Dunne's memorial was an afternoon of “literature, liturgy, and laughter,” said a
New York Times
reporter. “He understood the disastrous cardiovascular hand he'd been dealt, so he wasted nothing,” David Halberstam remarked in his eulogy. He talked about Dunne's final, unfinished project, a book on contemporary patriotism and the “ever-widening gap” between people in the Bush administration—like his old Princeton classmate Donald H. Rumsfeld—who'd managed to avoid military service but who were now making war decisions, and the young men and women on the ground in Iraq and Afghanistan.

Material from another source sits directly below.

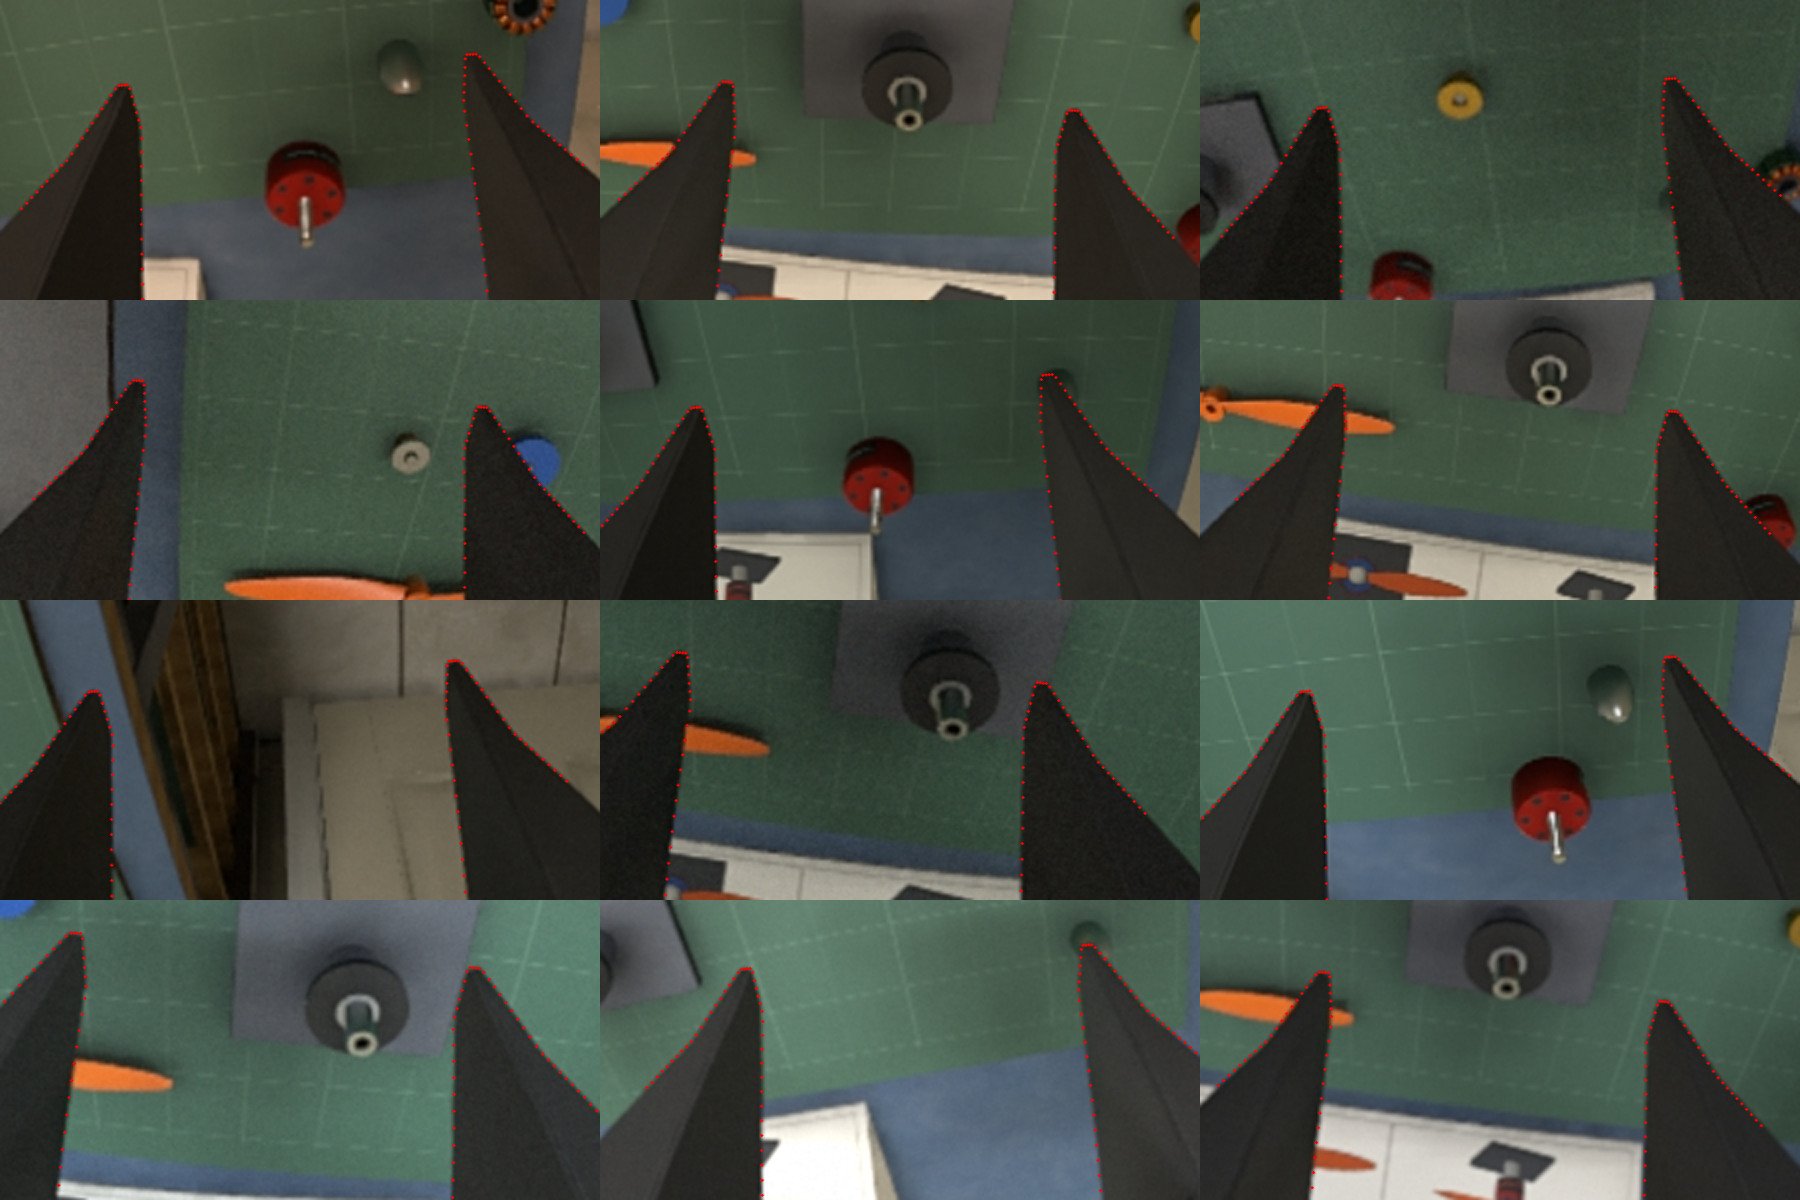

Moore read the “East Coker” passage and Nick read Catullus's “On His Brother's Death.” Calvin Trillin recalled Dunne's love of gossip. There were readings from Ogden Nash and Gerard Manley Hopkins. Quintana's old friend Susan Traylor shared memories of attending a prostitute's trial in Hawaii with Dunne—his idea of taking the girls on vacation—and of going to a party at Mick Jagger's with him (he thought it was okay for the girls to miss school the next day). Daniel Morrissey, a Roman Catholic priest, read from the Gospel of Luke and from Saint Thomas Aquinas. He spoke of the God Dunne “wrestled with.” Quintana had asked that the Gregorian chant be in Latin.